Reasoning machines
Facts and LLMs
LLMs can recall a lot of facts. You can ask them about the capital of France or what is the role of Interleukine-16 and they seem to come with the right answers. But there are problems with treating them as omniscient:
They might hallucinate. The linked Wikipedia article lists many examples, some with serious consequences for the users who trusted them. For me it has improved much with the recent model updates but I can still easily trick GPT-4 into hallucinating when asking it in Polish (curiously it correctly identifies the collection that this ballad was part of - but then it goes on completely inventing the story) even though asking the same question in English in most cases results in it admitting that it does not know the subject (by the way the poem does exist: LILIJE BALLADA).

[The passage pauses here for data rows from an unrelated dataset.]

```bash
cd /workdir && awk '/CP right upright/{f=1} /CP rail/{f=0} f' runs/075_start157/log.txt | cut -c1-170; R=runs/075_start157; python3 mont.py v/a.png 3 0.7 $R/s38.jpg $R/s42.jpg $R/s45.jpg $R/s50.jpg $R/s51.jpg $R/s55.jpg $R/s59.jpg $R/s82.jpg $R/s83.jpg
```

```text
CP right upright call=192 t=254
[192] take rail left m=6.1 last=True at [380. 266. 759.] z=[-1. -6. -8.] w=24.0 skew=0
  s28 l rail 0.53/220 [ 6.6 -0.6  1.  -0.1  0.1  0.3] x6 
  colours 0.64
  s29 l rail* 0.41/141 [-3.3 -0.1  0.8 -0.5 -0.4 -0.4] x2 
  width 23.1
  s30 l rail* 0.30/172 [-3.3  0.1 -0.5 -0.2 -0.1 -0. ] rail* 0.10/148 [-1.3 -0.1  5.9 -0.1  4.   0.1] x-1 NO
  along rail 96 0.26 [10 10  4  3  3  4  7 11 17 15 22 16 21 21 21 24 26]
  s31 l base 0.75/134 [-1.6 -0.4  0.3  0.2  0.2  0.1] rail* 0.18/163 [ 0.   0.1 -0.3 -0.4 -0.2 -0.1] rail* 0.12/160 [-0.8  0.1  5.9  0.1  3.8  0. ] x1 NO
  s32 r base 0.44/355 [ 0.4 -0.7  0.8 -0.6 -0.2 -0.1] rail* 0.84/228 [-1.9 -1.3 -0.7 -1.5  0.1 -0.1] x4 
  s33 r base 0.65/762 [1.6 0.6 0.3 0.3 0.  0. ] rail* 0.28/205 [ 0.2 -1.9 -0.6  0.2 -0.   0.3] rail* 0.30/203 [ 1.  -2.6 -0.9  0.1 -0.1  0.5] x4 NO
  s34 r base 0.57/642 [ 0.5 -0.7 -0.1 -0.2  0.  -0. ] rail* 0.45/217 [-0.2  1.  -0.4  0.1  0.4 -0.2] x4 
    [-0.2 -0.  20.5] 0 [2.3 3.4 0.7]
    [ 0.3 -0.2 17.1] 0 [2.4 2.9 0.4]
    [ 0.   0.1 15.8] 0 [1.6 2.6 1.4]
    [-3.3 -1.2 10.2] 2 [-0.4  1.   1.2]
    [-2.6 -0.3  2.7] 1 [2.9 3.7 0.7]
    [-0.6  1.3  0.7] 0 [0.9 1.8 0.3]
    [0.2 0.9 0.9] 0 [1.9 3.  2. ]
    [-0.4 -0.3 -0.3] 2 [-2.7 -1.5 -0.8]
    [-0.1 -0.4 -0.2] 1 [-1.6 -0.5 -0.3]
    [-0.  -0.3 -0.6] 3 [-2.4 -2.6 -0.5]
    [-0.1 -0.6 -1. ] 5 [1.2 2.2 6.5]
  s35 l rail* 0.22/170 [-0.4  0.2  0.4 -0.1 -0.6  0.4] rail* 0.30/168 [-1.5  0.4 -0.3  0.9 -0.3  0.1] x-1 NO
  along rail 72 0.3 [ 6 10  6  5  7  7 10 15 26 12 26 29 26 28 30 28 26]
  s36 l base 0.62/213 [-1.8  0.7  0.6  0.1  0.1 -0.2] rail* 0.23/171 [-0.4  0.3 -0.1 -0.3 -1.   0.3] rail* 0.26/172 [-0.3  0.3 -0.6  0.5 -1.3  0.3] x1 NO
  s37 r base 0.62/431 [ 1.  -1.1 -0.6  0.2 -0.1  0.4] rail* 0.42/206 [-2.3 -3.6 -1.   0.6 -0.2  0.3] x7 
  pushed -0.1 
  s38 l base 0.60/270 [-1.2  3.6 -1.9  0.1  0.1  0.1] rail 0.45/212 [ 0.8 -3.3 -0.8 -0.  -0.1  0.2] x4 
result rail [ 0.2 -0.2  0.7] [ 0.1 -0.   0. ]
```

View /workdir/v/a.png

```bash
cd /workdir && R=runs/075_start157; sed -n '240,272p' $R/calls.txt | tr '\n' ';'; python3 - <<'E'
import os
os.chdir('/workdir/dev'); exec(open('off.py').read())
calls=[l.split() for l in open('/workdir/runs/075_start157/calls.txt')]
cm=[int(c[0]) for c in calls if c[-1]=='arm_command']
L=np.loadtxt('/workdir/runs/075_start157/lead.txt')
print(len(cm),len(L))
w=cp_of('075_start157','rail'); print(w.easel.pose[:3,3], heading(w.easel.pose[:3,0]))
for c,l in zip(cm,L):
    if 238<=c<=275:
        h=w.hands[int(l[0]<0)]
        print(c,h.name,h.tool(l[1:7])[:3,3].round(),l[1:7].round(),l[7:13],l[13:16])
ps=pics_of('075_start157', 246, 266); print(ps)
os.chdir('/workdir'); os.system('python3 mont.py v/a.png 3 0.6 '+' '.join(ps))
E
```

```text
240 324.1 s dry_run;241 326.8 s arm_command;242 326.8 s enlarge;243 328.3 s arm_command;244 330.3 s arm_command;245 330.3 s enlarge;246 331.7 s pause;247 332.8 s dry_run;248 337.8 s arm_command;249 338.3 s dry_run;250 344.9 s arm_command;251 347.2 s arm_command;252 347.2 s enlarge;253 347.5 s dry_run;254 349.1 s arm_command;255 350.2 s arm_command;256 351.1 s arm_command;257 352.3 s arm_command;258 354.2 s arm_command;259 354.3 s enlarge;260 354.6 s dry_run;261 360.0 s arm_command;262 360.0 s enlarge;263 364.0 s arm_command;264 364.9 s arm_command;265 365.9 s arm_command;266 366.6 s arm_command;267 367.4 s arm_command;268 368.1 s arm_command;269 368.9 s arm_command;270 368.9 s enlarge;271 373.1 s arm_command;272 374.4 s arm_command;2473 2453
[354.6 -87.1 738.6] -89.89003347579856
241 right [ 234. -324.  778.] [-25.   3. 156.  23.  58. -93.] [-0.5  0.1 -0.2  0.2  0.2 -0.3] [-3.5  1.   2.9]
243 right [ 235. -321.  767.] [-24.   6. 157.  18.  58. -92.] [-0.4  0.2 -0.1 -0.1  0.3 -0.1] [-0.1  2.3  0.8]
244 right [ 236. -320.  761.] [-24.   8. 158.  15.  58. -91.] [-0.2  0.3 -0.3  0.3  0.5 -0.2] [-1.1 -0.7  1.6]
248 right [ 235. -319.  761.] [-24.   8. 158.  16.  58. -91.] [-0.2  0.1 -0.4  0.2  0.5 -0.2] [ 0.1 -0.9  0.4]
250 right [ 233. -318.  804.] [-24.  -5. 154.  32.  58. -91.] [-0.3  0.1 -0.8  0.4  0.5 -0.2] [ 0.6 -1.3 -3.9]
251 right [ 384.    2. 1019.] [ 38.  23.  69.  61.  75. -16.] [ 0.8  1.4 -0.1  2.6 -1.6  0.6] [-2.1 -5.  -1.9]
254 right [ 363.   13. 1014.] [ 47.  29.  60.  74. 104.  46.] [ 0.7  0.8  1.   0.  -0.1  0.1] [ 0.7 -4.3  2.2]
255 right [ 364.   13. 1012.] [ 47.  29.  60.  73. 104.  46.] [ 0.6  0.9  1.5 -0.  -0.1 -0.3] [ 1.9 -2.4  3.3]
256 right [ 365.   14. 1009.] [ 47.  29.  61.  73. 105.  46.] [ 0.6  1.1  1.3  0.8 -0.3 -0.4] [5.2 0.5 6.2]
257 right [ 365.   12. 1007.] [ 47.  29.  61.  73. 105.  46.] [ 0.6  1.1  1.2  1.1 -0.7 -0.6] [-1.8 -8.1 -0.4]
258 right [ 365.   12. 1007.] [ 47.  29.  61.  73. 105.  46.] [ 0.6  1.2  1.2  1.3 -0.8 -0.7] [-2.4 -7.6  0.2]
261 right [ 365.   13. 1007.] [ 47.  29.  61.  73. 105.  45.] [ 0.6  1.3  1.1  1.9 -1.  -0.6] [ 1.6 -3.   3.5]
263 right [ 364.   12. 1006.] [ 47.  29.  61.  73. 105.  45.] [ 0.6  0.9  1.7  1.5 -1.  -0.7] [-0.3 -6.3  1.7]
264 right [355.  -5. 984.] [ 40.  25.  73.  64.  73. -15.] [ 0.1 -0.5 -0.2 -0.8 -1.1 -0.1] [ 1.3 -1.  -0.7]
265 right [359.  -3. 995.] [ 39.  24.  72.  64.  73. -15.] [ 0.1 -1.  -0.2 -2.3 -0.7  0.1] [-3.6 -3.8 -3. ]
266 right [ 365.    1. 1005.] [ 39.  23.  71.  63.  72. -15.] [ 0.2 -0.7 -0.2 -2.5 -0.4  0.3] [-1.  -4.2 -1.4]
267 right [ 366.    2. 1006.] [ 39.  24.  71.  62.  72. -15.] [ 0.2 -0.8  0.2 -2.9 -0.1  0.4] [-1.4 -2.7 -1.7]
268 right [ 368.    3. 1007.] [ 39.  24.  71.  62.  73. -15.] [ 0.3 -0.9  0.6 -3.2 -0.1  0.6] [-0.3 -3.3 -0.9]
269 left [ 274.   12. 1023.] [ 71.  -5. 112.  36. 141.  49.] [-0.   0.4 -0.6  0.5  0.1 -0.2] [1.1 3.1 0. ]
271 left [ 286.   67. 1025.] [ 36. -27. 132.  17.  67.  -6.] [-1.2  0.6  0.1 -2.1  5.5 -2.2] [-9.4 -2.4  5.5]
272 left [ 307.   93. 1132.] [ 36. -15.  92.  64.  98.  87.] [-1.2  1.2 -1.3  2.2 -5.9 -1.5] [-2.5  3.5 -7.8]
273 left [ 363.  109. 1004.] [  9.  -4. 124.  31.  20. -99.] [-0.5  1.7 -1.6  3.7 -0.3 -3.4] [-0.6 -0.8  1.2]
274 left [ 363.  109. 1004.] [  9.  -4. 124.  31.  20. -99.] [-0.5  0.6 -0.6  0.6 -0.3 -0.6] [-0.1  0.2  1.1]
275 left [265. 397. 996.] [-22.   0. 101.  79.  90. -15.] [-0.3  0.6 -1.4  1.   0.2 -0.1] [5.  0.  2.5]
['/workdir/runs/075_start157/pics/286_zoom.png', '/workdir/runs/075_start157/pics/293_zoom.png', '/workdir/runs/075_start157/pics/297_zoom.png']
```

They cannot know anything that was not in their training set - and in particular, information from:
texts written after their training cut-off date
private sources
obscure and low-quality sources that did not get into their training data
You can fight hallucinations by verifying with a second language model (assuming they don’t hallucinate in the same way - I don’t know how common that could be) or by doing web searches. But for if the information is missing in the training set - then the LLM can only reason about it if we bring that info to the model - by using Retrieval Augmented Generation (RAG). By the way it is tempting to think that you could use finetuning to reach a similar goal - but this is not the case. RAG can also mitigate hallucinations (citation needed).
The currently fashionable way to design the Retrieve part of RAG is to use vector databases and embeddings - but it is not the only way. For me the most intriguing idea is using the LLM to find out what background information it needs and request it from a retrieval system using the ReAct technique.
A software engineering perspective suggests dividing AI into three components: learning, information storage and reasoning. Currently, learning is a separate process, but large language models perform both information storage and reasoning from it. However, LLMs have limited capacity for information storage, so we supplement them with specialized systems and create RAG systems. This is a suboptimal design with overlapping responsibilities. What happens if we feed the LLM facts that contradict what it learned during training? It would be much cleaner to provide all the necessary facts to a language model and let it focus on reasoning only. By assigning only one responsibility to LLMs, we would follow the Single-responsibility principle and make it easier to update, evaluate, and analyze the limitations of both the reasoning and the information storage components.
LLMs without storage of facts would be be pure reasoning machines.
By the way - two interesting papers on limitations of transformer based LLMs: Faith and Fate: Limits of Transformers on Compositionality, Neural Networks and the Chomsky Hierarchy.